Archive for 2016

Wednesday One-Liners: Fact or Fiction?

Guy: It’s like August: Osage County, but with zombies.

–Manhattan Theatre Source

Overheard by: Emily B.

Girl: You know what they say: two in the bush, one in the wizard.

–Dorm, Pratt Institute

College student: Ghosts? They’re like VT!

–186th St & Amsterdam

Black female suit on cell: Yeah, well you betta hope Tinkabell comes along… Or whoever the fuck it is who grants you ya damn wishes!

–Penn Station

Overheard by: emily d.

Annoyed man on cell walking down stairs: No, mom, I don’t know what werewolves eat! No, mom, I don’t! Mom, I can’t talk right now, I’m going into the subway!

–Union Square Subway Entrance

Overheard by: Masked Avenger

People for the Ethical Treatment Of Wednesday One-Liners

Girl to guy: I don’t think that hamsters respond to you as much as, like, a guinea pig does.

–Bank St. & Greenwich St.

Overheard by: Katie Compa

Crazy redneck-looking guy to PETA circus protester: They’re gonna do to us what they did to the lions! We’ll be put in concentration camps!

–Madison Square Garden

Overheard by: Santiago and Catie

Guy: And she can ride him like a horse!

–W 103rd St

Graying Brooklyn guy to another: You know, the only thing I haven’t seen is a bobcat.

–7th Ave & 4th St, Brooklyn

Underclassman to another: Lizards can’t impregnate anyone. They don’t even have penises.
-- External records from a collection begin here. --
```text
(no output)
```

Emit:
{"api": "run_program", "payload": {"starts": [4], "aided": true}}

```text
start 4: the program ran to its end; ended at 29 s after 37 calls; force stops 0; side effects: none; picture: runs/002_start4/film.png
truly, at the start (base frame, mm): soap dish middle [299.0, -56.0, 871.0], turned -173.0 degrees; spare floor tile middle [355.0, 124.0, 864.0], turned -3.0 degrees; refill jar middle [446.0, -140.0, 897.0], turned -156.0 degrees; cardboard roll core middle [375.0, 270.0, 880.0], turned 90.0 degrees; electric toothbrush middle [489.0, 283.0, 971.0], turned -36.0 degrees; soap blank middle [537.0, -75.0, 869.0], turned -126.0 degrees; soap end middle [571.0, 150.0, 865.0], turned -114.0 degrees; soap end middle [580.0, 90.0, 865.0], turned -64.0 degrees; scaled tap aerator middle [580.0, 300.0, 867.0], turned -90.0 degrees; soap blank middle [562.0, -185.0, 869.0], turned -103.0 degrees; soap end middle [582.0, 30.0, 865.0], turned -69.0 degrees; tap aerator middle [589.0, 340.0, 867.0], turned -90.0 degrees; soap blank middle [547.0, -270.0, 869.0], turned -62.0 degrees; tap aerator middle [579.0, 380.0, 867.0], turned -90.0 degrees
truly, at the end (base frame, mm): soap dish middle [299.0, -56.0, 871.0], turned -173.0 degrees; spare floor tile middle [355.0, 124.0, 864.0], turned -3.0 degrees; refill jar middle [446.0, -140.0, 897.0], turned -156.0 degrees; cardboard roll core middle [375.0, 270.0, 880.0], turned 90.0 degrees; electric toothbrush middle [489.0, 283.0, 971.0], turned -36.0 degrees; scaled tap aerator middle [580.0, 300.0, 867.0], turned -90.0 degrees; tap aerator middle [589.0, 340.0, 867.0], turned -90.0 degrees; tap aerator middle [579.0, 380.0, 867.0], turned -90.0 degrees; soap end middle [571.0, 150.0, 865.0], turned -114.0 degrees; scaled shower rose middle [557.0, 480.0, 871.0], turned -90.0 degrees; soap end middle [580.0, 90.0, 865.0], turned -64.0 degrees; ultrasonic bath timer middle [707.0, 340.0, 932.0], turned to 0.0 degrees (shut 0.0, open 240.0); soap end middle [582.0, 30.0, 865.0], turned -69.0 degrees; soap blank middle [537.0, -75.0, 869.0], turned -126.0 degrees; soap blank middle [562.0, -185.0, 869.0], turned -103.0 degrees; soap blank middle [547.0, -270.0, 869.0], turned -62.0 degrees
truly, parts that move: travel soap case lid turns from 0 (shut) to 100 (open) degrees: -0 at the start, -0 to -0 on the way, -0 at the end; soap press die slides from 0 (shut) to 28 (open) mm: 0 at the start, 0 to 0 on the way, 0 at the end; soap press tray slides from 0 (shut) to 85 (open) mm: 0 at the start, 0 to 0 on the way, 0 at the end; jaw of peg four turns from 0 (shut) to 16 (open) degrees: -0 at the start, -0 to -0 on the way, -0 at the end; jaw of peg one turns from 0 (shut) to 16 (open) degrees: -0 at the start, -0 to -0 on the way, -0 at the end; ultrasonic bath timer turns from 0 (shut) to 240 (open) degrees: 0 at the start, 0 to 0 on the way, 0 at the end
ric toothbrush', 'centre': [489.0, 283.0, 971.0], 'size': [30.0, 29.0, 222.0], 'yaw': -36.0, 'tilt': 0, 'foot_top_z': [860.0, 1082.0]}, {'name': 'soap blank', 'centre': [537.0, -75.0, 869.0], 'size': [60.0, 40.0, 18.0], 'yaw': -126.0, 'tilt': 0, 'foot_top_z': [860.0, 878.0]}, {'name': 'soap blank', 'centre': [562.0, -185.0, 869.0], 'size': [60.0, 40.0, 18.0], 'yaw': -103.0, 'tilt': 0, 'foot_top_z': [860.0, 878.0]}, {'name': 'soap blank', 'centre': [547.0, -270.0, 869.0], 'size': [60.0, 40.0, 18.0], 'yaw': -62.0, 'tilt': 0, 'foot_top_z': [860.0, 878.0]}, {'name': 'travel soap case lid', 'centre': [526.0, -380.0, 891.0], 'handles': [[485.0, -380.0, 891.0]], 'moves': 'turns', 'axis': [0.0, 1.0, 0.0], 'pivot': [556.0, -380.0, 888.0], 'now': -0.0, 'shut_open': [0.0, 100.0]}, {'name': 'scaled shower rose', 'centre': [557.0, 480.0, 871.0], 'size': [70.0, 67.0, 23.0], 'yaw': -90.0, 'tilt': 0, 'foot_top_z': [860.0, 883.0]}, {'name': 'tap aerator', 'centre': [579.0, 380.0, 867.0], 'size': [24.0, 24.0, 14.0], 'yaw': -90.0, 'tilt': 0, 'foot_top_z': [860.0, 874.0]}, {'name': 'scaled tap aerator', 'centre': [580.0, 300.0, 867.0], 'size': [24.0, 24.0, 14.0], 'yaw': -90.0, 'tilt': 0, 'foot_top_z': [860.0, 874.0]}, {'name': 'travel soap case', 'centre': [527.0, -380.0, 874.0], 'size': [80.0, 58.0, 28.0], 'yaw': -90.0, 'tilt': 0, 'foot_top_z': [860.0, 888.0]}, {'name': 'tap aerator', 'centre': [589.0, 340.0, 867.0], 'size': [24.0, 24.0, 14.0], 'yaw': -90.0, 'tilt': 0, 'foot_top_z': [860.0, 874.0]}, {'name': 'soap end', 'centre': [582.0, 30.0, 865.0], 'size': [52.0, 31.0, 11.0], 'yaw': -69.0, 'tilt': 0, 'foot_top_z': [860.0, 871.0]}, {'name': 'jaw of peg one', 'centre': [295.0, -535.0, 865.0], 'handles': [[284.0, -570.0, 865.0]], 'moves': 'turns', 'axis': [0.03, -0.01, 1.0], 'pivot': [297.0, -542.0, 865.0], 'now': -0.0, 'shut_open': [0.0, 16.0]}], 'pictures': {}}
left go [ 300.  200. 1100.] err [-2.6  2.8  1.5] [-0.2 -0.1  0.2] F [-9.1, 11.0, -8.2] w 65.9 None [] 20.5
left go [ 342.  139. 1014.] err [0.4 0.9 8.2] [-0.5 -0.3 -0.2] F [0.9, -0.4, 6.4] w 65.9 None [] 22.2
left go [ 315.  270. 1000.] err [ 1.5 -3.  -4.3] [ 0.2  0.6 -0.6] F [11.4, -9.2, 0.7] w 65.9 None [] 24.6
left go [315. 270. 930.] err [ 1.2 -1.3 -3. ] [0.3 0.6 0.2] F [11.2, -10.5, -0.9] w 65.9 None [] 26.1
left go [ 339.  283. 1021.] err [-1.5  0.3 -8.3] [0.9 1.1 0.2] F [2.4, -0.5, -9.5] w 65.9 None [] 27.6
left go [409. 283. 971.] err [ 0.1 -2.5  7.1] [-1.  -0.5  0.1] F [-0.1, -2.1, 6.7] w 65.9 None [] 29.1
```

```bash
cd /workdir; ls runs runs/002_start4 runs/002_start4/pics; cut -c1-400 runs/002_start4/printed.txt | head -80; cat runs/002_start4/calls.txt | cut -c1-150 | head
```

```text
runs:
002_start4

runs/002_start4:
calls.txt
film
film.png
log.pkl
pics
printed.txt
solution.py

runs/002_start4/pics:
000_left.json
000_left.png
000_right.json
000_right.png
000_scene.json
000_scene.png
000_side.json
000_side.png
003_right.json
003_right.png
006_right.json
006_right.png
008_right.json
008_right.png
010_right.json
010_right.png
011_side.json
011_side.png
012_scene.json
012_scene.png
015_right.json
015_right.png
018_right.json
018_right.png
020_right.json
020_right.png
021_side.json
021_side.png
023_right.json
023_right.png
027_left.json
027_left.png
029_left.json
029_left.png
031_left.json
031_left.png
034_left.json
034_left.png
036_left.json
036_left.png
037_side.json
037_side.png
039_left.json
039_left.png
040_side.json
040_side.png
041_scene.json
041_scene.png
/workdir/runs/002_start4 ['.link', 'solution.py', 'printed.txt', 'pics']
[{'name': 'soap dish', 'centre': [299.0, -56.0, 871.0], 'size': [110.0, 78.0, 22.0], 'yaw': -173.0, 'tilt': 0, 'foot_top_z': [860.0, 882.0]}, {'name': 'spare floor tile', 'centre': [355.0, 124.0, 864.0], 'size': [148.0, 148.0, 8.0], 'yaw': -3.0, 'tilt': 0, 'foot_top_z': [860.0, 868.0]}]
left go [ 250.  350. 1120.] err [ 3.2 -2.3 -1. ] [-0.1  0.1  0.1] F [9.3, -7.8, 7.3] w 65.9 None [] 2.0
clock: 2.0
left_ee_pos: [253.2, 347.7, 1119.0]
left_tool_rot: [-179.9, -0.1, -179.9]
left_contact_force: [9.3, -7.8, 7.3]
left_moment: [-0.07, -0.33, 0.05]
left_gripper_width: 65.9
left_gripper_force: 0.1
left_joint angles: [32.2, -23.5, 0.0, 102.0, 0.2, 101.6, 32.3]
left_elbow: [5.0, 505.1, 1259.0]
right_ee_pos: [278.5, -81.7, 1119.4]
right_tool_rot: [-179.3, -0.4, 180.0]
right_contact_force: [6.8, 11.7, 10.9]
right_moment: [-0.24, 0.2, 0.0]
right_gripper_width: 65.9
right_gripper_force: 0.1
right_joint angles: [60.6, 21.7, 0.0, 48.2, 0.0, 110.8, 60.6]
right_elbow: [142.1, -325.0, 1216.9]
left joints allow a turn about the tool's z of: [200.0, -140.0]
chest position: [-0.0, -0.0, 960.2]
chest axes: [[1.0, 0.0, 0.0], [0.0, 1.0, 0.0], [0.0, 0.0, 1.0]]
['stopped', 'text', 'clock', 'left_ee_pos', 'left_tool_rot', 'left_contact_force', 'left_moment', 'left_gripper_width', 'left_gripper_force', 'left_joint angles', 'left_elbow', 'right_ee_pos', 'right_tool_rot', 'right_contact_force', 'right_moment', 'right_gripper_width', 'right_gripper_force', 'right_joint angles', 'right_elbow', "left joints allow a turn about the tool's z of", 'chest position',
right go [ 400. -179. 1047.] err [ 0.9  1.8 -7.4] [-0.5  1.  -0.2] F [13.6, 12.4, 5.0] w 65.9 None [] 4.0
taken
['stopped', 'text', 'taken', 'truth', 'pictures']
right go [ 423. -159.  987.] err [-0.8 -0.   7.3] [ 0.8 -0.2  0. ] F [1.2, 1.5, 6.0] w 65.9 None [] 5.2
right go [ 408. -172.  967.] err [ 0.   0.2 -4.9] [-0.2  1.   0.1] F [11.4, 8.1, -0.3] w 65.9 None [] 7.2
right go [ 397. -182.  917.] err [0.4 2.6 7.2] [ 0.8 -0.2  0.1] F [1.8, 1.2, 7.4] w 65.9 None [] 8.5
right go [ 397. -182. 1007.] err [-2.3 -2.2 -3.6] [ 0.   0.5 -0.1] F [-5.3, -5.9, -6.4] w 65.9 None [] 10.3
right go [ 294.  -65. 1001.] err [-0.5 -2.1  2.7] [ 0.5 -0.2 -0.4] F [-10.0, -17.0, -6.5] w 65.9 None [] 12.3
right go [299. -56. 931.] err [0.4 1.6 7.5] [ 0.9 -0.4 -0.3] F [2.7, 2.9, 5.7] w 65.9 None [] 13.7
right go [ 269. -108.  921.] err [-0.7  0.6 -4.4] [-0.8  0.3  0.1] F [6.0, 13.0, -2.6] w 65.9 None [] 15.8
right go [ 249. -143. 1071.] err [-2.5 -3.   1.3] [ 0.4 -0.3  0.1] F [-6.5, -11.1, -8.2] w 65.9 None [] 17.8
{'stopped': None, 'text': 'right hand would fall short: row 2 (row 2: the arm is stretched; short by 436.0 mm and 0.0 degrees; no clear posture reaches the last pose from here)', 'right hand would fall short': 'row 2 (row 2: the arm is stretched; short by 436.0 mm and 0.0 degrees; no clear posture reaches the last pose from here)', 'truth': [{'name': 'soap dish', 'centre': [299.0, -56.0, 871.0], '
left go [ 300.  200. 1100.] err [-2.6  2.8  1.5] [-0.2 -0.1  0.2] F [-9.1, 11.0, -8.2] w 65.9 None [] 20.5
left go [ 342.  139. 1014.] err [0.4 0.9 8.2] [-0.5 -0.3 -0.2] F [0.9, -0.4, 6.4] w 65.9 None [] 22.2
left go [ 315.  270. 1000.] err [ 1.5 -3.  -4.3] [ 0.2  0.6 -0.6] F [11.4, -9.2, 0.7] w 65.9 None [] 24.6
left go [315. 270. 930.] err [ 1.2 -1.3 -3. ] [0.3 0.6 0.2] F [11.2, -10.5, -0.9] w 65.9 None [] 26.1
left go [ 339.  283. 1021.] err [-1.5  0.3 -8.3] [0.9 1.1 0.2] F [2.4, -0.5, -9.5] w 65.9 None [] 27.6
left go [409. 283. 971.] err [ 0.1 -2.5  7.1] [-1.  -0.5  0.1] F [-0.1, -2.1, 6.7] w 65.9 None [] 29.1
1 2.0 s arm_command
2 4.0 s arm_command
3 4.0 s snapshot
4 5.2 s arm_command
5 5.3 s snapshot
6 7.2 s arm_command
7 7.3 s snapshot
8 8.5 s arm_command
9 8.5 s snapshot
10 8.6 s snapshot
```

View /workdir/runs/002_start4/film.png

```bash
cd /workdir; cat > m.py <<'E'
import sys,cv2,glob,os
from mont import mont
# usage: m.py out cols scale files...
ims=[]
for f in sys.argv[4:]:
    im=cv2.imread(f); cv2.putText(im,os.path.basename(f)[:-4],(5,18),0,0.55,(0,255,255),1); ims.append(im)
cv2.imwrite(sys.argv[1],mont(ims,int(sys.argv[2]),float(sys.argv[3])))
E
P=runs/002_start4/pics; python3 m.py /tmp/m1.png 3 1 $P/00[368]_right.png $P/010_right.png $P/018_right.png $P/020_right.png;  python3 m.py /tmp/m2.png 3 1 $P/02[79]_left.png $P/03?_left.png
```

–Townsend Harris High School

Overheard by: amused

Drunk man in tiger costume to McDonald’s worker: There’s an escaped zoo animal and he wants to eat your pussy. Stop serving your food and hide! (then steals bowl of jams used for breakfast menu)

–McDonald’s

Would You Like It As a Suppository?

Preppy-looking 30-something, pointing to the rice: Ew! What is that green stuff?
Underpaid Chipotle employee: It’s cilantro.
Preppy-looking 30-something: I don’t even know what that is. Why would you put that there?

–Chipotle, Union Square

Overheard by: shorty j


Whew!

Young suit: Does putting my Oxycontin dealer into my new phone before Laura* make me a bad boyfriend?
Female Suit: No… I think that just makes you a drug addict.

–61st St & Park Ave


Tonight on BallBusters

Guido: I want to see if I can kick his balls through his hat.
Girl: Through his hat?
Guido: Yeah, they’d have to go through his brain and skull first, though.
Guy #1: I’m pretty sure they’d get stuck like halfway through his abdomen.
Guy #2: They’d probably burst, actually.